Elle donne accès à une gamme de soins bien plus large que dans la plupart des pays européens, où elle est limitée aux soins urgents, aux soins liés à la maternité, aux soins aux mineurs et aux dispositifs de soins préventifs. Ces pays ne manquent pas d’humanité, mais ils gèrent leur système avec une rigueur qui nous fait manifestement défaut.

Ce sujet a été longtemps éludé par les pouvoirs publics. Entre 2001 et 2023, le nombre de bénéficiaires de l’AME a augmenté de 20 %. Fin 2023, on dénombrait 456 689 bénéficiaires, en hausse de 45 000 sur un an. En 2023, le rapport Évin-Stefanini soulignait la nécessité de renforcer les mesures de contrôle et de lutte contre la fraude, afin de maîtriser les coûts de l’AME, de garantir l’intégrité du dispositif et de renforcer son acceptabilité sociale.

Si cette réflexion prend tout son sens au regard du nécessaire redressement des comptes publics et sociaux de notre pays, aucun effort de maîtrise budgétaire ne figure, au sein de la mission « Santé », dans le programme 183 « Protection maladie », qui regroupe les dépenses d’AME.

L’idée d’instaurer un droit d’entrée forfaitaire pour les bénéficiaires de l’AME revient périodiquement dans le débat. Une telle contribution avait été introduite par la loi du 29 décembre 2010 de finances pour 2011, mais elle a, hélas ! été abrogée en 2012.
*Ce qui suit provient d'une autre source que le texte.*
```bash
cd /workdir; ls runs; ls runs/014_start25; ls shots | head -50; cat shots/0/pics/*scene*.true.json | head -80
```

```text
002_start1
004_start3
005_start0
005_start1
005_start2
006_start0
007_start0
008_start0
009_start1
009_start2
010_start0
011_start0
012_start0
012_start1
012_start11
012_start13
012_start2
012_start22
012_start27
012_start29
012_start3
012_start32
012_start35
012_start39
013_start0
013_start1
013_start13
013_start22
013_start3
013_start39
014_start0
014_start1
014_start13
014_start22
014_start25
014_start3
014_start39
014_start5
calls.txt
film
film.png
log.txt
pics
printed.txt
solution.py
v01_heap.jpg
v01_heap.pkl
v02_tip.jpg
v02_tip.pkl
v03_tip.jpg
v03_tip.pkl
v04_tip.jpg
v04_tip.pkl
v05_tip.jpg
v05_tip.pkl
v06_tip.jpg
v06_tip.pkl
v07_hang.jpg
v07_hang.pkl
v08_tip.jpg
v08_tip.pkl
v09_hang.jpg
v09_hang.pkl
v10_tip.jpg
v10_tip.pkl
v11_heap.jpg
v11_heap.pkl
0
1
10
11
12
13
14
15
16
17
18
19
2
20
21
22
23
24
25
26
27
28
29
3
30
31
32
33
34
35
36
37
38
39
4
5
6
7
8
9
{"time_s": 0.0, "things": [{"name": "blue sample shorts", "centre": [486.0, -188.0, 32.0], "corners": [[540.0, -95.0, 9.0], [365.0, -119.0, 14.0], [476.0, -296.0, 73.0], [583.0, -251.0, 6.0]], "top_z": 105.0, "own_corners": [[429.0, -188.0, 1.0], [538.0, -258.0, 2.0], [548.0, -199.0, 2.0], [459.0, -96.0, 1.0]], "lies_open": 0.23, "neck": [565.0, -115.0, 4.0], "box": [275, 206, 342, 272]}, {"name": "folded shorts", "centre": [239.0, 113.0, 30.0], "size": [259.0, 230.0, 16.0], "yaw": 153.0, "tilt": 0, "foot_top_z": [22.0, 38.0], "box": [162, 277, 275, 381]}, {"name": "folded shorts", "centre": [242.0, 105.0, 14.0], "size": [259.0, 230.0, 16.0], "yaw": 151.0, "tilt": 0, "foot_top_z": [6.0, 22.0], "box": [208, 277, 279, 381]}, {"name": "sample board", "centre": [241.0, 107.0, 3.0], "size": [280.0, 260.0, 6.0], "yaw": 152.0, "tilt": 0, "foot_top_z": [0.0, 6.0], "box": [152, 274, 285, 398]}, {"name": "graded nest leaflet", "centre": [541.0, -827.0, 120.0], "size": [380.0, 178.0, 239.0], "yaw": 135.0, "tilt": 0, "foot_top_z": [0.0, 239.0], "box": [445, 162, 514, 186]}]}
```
La situation politique actuelle ne paraît pas propice à l’émergence d’un consensus sur ce sujet, alors qu’il est urgent de réformer l’AME et de la recentrer sur les soins essentiels.

Je salue à ce titre la proposition portée par la commission des affaires sociales, visant à systématiser l’accord préalable à la prise en charge de soins programmés non urgents. Une telle disposition, qui devrait permettre de réaliser une économie de 200 millions d’euros sans dégrader la prise en charge des bénéficiaires constitue une première réponse pour juguler une dépense qui ne cesse de croître chaque année et sur laquelle les pouvoirs publics doivent reprendre la main. Elle doit préfigurer l’indispensable réforme du dispositif que le Sénat appelle de ses vœux depuis longtemps.

Au sein de la mission « Santé », si les crédits dédiés à l’AME échappent à l’effort de maîtrise budgétaire, les moyens consacrés à la prévention à la sécurité sanitaire et au pilotage de la politique de santé publique subissent à l’inverse une réduction sensible. Le programme 379 « Reversement à la sécurité sociale des recettes de la Facilité pour la Relance et la Résilience (FRR) européenne au titre du volet “Ségur investissement” du plan national de relance et de résilience (PNRR) », doté de 6 milliards d’euros sur la période 2021-2026, touche à sa fin.

L’essentiel de la baisse supportée par la mission « Santé » concerne le programme 204 « Prévention, sécurité sanitaire et offre de soins », dont les crédits s’élèvent à 222 millions d’euros en 2025, contre 271 millions d’euros l’année dernière. Depuis 2014, l’essentiel des crédits portés par ce programme a été réorienté vers l’assurance maladie.

Pour faire face aux enjeux essentiels de prévention, le fléchage des crédits de la mission « Santé » se concentre désormais sur deux opérateurs principaux : l’Institut national du cancer et l’Agence nationale de sécurité sanitaire de l’alimentation, de l’environnement et du travail, dont la dotation s’établit à 25 millions d’euros en 2025.

Si la subvention de l’Inca est reconduite en 2025 à hauteur de 34,5 millions d’euros, Mme la rapporteure pour avis a souligné à juste titre qu’il convient de veiller à maintenir des moyens adéquats à cet opérateur chargé de la mise en œuvre du plan Cancer et de notre politique de prévention en la matière. La direction générale de la santé (DGS) a en effet rappelé que ce financement était indispensable pour lancer l’expérimentation du dépistage du cancer du poumon, comme le prévoit la stratégie décennale de lutte contre les cancers 2021-2030.

Rappelons qu’avec 385 000 cas diagnostiqués chaque année le cancer touche un Français sur vingt au cours de sa vie, et qu’il est la première cause de décès chez l’homme et la deuxième cause de décès chez la femme. Rappelons aussi que la prise en charge de cette pathologie représente 10 % du budget de l’assurance maladie. Les moyens consacrés à la prévention sont autant de dépenses de soins évitées, madame la ministre.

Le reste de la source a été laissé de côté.